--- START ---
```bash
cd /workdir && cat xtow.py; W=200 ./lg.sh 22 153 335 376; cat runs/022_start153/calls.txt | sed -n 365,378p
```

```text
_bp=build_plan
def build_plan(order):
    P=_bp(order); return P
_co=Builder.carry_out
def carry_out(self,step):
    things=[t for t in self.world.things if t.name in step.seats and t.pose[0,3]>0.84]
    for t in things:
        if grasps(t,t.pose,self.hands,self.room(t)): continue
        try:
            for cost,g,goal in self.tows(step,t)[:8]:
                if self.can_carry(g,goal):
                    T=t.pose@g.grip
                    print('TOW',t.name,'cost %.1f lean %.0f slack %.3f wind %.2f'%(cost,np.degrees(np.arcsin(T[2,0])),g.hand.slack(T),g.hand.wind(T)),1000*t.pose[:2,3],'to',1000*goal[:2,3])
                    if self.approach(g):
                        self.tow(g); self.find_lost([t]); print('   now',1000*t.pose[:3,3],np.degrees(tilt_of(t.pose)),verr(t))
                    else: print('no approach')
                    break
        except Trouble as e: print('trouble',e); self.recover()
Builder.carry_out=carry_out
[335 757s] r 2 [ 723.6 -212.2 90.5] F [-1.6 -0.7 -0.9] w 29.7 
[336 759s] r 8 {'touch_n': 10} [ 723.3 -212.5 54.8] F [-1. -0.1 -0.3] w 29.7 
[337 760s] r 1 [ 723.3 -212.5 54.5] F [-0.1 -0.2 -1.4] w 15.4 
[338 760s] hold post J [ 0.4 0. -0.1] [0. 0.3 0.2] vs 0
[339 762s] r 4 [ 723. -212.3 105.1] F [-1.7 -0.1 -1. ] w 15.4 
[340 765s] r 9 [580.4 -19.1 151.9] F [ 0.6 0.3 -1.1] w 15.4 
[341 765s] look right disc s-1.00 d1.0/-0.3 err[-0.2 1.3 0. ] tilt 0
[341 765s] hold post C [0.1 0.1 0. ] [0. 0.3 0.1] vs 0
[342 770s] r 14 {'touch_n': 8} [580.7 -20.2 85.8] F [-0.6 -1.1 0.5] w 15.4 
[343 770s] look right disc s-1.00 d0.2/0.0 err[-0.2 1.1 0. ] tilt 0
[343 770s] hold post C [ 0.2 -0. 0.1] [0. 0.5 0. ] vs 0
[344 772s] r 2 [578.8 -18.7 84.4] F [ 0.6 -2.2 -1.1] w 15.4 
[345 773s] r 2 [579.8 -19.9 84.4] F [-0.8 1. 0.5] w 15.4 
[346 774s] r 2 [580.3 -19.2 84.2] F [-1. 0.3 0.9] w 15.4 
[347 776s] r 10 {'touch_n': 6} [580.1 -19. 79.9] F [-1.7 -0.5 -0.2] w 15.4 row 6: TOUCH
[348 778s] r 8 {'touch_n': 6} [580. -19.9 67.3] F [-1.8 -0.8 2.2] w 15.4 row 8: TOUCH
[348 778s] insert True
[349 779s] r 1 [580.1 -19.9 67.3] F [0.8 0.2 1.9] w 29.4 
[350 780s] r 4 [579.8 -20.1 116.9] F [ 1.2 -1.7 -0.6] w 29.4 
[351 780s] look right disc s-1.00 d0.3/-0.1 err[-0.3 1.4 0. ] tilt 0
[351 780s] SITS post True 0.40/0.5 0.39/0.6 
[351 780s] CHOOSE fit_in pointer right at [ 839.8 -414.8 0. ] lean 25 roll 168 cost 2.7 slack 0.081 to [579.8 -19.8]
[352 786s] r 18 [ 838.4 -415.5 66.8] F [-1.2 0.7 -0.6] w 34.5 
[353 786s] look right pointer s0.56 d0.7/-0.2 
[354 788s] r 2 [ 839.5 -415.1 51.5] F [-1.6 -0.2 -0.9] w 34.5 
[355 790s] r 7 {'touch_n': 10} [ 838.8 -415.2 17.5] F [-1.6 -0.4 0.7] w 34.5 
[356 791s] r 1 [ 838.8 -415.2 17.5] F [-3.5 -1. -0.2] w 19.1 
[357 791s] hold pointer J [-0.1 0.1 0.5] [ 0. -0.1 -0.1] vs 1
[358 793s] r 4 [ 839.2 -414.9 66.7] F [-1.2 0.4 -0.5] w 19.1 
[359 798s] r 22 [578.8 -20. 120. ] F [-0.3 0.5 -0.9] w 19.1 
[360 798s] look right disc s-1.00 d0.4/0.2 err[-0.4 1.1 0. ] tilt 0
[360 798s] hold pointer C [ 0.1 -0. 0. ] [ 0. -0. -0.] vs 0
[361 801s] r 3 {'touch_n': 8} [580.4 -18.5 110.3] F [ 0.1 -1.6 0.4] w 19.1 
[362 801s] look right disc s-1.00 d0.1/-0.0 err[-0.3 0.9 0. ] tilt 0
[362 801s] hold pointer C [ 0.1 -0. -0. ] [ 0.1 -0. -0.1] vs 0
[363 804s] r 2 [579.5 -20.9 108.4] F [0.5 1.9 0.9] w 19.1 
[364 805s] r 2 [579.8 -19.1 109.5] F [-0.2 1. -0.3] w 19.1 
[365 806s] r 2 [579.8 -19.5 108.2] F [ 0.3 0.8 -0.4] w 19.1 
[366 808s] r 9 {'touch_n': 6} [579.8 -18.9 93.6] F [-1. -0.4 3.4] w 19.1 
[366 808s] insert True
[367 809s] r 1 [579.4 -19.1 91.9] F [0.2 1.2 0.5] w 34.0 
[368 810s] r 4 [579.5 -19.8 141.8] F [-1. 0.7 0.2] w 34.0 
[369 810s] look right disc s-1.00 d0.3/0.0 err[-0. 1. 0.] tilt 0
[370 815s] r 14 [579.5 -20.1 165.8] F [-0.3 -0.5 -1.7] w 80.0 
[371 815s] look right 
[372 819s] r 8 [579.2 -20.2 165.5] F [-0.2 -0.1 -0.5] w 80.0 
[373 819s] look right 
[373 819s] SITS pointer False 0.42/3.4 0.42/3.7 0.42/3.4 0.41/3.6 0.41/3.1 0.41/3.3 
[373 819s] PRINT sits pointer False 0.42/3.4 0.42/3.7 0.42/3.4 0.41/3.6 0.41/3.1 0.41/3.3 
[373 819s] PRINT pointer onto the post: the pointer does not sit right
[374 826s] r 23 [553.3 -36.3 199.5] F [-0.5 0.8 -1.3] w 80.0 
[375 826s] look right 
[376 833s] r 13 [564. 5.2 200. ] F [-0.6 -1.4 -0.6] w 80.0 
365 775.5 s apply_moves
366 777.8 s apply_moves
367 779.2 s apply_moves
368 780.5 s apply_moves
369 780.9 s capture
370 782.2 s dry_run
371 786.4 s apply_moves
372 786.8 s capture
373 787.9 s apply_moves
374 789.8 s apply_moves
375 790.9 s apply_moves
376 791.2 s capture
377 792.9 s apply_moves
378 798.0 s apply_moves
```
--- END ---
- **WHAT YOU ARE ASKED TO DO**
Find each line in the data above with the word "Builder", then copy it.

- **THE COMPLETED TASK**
_co=Builder.carry_out
Builder.carry_out=carry_out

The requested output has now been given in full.